Matter of Bodre v Stimatz
2017 NY Slip Op 04270 [150 AD3d 1228]
May 31, 2017
Appellate Division, Second Department
Published by New York State Law Reporting Bureau pursuant to Judiciary Law § 431.
As corrected through Wednesday, June 28, 2017


[*1]
 In the Matter of April M. Bodre, Respondent,
v
Anthony J. Stimatz, Appellant.

Quatela Hargraves & Chimeri, PLLC, Hauppauge, NY (Christopher J. Chimeri and Alexander E. Sendrowitz of counsel), for appellant.

Amel R. Massa, Huntington, NY, for respondent.

Laurette Mulry, Central Islip, NY (John B. Belmonte of counsel), attorney for the children.

Appeal by the father from an order of the Family Court, Suffolk County (Kerri N. Lechtrecker, Ct. Atty. Ref.), dated July 7, 2016. The order, insofar as appealed from, after a hearing, granted the mother's petition to modify the parties' stipulation of settlement so as to award her residential custody of the parties' children, and reduced the father's parenting time with the children.

Ordered that the order is affirmed insofar as appealed from, with costs.

The parties are the divorced parents of two daughters, born in 2004 and 2008, respectively. On November 28, 2012, the parties entered into a stipulation of settlement, which was incorporated but not merged into their judgment of divorce. Under the terms of the stipulation, the parties agreed to joint legal custody and to divide parenting time equally by having the children alternate between each parent's home on a weekly basis. In April 2016, the mother petitioned to modify the parenting time provisions of the stipulation of settlement so as to award her residential custody, alleging that there had been a change in circumstances, which included a change in the father's work location and schedule caused by his transfer from Suffolk County to the Bronx. After conducting a hearing and taking the testimony of the children in camera, the Family Court granted the mother's petition, awarding her residential custody and setting forth a parenting time schedule which reduced the father's parenting time to, inter alia, three weekends per month, and every Tuesday after school or work until Wednesday at 8:00 p.m.

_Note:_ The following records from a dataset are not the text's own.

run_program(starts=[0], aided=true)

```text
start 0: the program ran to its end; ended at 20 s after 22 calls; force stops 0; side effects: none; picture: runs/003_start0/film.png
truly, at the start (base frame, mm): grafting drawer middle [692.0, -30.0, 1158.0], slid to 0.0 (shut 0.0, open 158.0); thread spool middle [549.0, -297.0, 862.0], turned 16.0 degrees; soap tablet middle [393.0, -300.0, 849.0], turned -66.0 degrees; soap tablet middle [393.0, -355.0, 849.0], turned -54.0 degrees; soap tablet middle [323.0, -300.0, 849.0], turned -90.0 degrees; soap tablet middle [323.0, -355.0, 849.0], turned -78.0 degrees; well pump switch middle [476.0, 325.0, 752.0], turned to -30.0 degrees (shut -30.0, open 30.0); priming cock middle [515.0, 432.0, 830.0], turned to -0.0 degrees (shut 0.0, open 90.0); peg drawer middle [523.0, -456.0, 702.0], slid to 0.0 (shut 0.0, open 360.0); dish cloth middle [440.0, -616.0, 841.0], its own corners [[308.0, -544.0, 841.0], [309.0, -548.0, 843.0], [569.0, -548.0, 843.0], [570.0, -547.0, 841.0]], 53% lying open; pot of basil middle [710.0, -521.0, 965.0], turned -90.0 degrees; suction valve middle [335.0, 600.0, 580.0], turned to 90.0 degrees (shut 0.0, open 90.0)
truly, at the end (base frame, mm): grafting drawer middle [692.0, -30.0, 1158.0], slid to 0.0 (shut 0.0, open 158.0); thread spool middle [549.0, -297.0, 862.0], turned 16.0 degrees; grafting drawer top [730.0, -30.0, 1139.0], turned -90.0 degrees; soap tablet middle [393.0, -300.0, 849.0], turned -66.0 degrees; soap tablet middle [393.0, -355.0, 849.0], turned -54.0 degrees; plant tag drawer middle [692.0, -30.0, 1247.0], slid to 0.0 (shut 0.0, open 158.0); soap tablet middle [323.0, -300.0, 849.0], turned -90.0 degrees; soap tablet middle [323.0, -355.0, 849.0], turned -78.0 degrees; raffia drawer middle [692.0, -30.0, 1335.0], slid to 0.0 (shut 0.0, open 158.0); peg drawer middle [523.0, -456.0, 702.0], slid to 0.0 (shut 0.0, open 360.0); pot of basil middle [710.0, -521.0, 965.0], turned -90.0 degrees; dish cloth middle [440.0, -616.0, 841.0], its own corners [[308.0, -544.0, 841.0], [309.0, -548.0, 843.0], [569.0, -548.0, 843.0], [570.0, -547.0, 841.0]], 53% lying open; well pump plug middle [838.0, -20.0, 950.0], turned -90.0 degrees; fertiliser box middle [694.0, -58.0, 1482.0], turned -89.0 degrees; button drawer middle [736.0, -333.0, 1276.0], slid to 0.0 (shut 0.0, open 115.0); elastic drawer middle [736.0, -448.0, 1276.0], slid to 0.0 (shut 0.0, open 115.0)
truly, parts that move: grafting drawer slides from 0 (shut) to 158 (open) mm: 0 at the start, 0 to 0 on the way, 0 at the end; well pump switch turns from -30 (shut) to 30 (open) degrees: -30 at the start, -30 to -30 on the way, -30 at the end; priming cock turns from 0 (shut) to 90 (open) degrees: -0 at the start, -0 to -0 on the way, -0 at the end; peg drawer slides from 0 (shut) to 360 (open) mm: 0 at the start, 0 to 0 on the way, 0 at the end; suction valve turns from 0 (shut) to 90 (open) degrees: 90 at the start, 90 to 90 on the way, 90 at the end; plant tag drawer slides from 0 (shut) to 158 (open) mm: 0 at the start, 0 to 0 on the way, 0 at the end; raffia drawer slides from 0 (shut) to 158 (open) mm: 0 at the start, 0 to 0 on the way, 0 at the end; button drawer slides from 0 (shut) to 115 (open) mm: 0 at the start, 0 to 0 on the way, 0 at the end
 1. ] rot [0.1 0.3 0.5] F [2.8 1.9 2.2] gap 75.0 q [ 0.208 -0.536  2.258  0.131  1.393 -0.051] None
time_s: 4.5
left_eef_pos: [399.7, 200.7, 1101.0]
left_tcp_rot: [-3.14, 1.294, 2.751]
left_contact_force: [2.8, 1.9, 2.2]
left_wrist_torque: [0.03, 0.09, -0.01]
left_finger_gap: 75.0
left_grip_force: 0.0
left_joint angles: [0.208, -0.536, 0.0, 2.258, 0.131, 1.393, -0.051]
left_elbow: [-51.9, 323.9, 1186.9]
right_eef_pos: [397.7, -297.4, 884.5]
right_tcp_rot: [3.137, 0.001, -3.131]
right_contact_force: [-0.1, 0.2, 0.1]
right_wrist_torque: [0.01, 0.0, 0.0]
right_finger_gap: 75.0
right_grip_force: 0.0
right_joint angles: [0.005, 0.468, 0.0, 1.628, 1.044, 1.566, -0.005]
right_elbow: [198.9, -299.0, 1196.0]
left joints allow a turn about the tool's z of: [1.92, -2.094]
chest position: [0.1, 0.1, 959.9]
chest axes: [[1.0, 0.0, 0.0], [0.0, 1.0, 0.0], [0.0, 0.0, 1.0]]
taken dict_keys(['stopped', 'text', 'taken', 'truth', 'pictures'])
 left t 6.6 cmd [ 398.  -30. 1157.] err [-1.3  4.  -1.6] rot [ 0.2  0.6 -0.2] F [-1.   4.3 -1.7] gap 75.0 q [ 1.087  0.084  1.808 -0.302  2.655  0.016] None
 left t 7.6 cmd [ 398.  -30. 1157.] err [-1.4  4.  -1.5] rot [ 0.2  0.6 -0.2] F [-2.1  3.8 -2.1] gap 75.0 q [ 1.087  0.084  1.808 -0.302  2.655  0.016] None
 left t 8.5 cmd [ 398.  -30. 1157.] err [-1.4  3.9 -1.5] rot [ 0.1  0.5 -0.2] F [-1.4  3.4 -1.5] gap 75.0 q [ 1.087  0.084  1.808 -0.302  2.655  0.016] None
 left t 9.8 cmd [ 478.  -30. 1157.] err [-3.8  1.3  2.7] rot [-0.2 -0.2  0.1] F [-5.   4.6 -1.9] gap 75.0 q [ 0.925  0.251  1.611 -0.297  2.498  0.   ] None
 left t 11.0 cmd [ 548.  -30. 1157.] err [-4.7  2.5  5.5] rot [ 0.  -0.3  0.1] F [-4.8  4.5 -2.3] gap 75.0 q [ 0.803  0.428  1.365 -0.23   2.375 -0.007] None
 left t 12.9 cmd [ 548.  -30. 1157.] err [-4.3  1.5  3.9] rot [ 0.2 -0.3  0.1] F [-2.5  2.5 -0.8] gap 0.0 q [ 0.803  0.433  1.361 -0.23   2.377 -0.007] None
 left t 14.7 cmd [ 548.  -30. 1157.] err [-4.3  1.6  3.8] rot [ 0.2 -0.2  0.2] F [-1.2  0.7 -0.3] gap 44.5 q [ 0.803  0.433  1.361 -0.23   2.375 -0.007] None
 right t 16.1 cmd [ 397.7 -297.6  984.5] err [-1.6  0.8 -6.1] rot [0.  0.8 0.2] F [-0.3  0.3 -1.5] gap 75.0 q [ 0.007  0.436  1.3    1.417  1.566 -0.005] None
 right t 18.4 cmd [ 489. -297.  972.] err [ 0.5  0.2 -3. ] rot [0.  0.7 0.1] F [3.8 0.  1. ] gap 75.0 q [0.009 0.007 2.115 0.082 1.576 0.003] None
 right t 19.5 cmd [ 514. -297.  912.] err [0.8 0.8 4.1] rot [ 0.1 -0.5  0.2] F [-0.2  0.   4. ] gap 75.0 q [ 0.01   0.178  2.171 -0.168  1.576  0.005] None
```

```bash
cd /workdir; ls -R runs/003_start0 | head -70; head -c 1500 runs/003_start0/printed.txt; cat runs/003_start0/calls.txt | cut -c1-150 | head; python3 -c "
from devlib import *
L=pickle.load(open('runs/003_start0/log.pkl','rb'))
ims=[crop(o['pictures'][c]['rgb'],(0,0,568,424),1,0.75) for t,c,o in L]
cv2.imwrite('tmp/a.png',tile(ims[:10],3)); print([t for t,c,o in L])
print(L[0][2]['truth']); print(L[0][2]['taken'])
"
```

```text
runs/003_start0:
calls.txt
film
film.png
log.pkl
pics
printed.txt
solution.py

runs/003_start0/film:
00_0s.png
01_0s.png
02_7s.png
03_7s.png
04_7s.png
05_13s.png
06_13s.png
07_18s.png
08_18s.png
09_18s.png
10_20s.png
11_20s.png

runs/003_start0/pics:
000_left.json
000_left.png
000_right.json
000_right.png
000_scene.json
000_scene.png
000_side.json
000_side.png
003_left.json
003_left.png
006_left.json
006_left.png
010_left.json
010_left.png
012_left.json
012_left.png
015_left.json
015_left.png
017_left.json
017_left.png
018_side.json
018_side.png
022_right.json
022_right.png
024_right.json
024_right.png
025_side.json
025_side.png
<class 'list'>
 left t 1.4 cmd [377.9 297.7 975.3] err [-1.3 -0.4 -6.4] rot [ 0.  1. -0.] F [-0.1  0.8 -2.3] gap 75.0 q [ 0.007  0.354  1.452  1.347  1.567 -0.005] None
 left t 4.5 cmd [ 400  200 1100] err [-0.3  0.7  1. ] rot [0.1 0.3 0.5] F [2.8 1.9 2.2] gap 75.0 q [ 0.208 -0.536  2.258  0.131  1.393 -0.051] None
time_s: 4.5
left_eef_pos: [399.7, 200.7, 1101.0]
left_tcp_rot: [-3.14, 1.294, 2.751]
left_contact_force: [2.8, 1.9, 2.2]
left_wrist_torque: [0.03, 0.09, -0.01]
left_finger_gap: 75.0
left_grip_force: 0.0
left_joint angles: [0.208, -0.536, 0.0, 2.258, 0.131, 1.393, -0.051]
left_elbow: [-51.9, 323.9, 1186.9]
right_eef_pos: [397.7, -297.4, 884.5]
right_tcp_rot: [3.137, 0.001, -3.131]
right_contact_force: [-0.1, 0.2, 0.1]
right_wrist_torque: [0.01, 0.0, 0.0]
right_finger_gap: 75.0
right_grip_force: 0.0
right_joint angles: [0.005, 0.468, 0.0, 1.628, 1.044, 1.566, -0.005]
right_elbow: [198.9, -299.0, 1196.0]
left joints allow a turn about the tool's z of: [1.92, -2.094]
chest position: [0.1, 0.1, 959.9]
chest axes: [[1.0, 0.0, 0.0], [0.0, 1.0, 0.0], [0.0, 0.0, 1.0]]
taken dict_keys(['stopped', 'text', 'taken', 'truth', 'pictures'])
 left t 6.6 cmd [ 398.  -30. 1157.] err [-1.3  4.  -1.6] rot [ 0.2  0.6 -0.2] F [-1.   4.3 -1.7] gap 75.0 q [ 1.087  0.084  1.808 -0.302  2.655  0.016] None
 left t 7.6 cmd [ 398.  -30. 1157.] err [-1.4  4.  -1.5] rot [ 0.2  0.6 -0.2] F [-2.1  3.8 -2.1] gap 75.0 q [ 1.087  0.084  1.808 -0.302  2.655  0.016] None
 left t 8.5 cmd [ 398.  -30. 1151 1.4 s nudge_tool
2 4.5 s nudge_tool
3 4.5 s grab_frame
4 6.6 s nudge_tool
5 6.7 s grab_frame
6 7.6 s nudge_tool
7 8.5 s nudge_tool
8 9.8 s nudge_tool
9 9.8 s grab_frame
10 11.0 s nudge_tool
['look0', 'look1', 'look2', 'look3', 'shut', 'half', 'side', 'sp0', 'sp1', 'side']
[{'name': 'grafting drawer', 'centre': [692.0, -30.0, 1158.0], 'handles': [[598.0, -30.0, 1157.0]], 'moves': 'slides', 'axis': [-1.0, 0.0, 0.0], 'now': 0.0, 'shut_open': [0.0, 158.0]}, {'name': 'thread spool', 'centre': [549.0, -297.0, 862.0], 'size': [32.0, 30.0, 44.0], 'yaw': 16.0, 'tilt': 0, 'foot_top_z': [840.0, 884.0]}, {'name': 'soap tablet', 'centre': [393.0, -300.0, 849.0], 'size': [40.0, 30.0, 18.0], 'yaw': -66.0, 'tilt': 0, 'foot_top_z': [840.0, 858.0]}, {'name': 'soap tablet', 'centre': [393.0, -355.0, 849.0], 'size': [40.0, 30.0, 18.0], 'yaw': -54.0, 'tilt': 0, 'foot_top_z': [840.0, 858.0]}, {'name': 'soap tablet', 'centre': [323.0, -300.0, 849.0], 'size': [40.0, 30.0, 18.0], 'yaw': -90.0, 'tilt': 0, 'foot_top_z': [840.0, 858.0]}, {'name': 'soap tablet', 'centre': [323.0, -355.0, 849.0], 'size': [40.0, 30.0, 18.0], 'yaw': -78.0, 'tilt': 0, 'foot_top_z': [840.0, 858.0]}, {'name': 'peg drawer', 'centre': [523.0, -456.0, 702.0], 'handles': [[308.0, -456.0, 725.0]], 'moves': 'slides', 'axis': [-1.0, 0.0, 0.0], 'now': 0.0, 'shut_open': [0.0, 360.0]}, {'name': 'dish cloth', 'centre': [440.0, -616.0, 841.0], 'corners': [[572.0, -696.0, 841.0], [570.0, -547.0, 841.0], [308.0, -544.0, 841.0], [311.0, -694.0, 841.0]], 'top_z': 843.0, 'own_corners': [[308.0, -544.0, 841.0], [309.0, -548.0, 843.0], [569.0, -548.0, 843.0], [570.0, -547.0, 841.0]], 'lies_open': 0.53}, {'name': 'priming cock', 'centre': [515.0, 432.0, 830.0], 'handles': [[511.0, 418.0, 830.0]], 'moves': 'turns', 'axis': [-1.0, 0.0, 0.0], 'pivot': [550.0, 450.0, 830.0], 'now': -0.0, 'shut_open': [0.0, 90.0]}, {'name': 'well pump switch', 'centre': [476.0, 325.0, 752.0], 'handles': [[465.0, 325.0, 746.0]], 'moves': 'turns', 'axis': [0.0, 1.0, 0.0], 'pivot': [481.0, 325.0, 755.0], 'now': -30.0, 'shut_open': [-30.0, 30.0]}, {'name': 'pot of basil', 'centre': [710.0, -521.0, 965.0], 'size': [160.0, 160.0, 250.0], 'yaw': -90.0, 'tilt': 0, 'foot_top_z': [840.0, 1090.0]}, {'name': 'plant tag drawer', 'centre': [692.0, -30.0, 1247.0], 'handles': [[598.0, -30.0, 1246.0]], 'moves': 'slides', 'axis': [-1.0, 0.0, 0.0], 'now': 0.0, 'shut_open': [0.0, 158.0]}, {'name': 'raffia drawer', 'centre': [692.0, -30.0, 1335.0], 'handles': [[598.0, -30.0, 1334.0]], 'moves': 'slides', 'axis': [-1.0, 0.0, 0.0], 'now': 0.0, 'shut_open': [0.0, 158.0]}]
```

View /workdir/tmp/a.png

"Modification of an existing court-sanctioned custody agreement is permissible only upon a showing that there has been a change in circumstances such that modification is necessary to ensure the best interests of the child" (Matter of DeVita v DeVita, 143 AD3d 981, 982 [2016] [internal quotation marks omitted]; see Matter of Oyefeso v Sully, 148 AD3d 710 [2017]). "Upon reviewing a Family Court's determination regarding modification of custody or visitation following a hearing, we must keep in mind that the Family Court was in the best position to evaluate the credibility of the witnesses and the character and sincerity of the parties involved" (Matter of Sachs v Asotskaya, 136 AD3d 618, 619 [2016]; see Eschbach v Eschbach, 56 NY2d 167, 173-174 [1982]; Matter of Ennis v Piterniak, 134 [*2]AD3d 823, 825 [2015]). Accordingly, the Family Court's credibility findings are accorded deference and its custody determinations will not be disturbed unless they lack a sound and substantial basis in the record (see Matter of DeVita v DeVita, 143 AD3d at 982; Matter of Sachs v Asotskaya, 136 AD3d at 619).

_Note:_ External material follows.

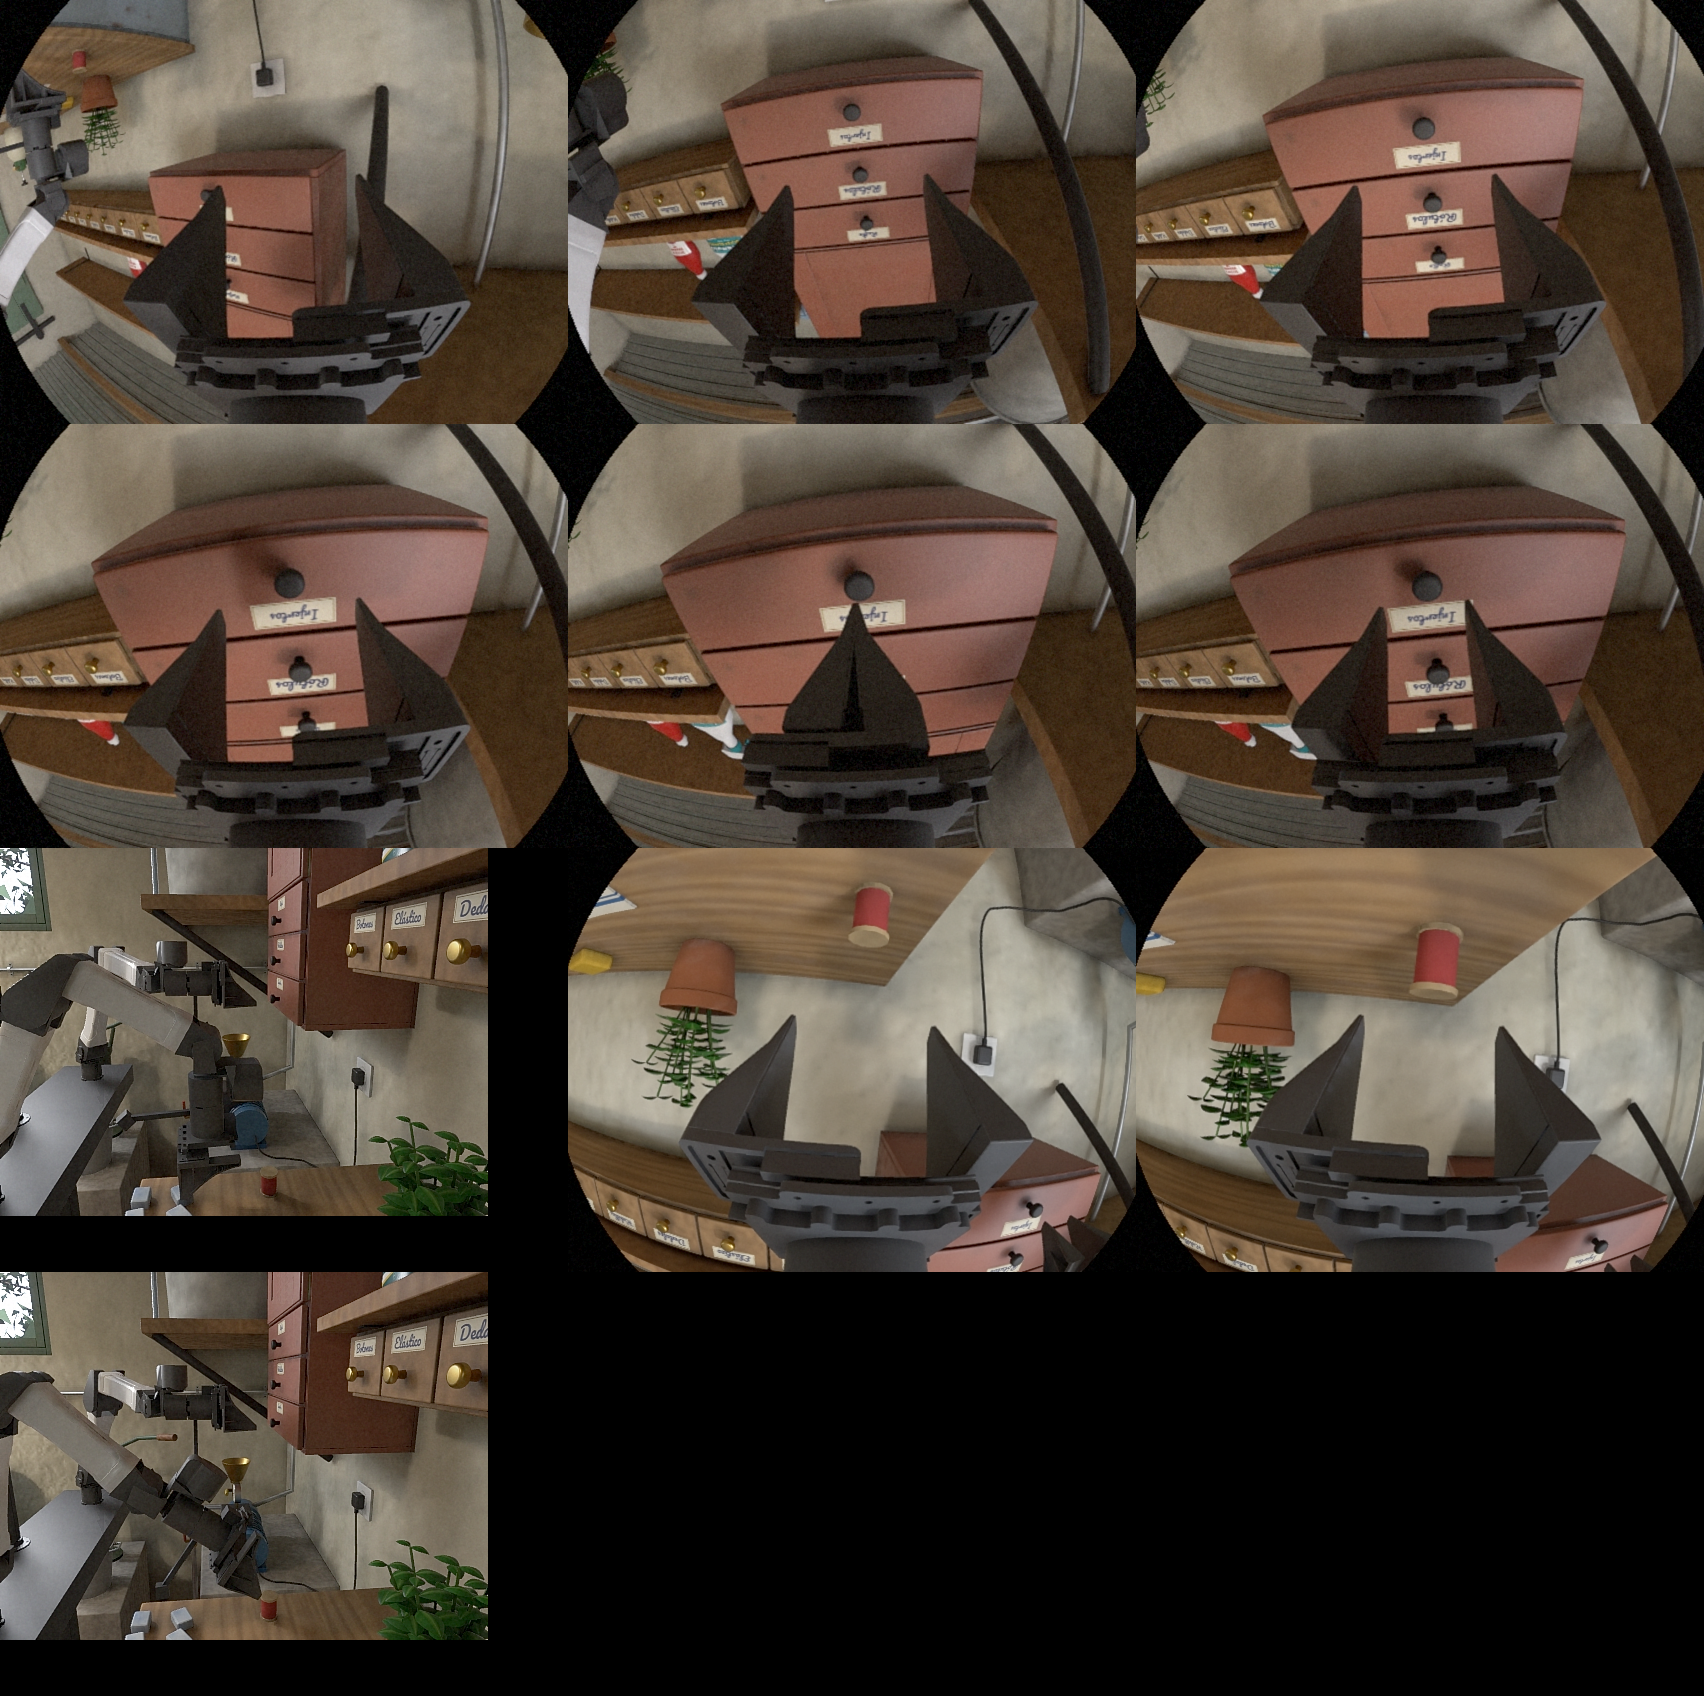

Contrary to the father's contention, the record contains a sound and substantial basis for the Family Court's determination that there had been a change in circumstances, including the transfer of his employment from Suffolk County to the Bronx, which made the parties' original equal parenting time schedule unworkable, and required a transfer of residential custody to the mother to ensure the best interests of the children (see Matter of Oyefeso v Sully, 148 AD3d 710 [2017]; Matter of Lyons v Knox, 126 AD3d 798, 799 [2015]; Matter of Hillord v Davis, 123 AD3d 1126 [2014]). Moreover, the court's specific modifications of the parenting time provisions of the stipulation of settlement are also supported by a sound and substantial basis in the record and are consistent with the best interests of the children (see Matter of Sachs v Asotskaya, 136 AD3d at 619; Matter of Ennis v Piterniak, 134 AD3d at 824). Accordingly, the court's determination will not be disturbed. Eng, P.J., Leventhal, Austin and Cohen, JJ., concur.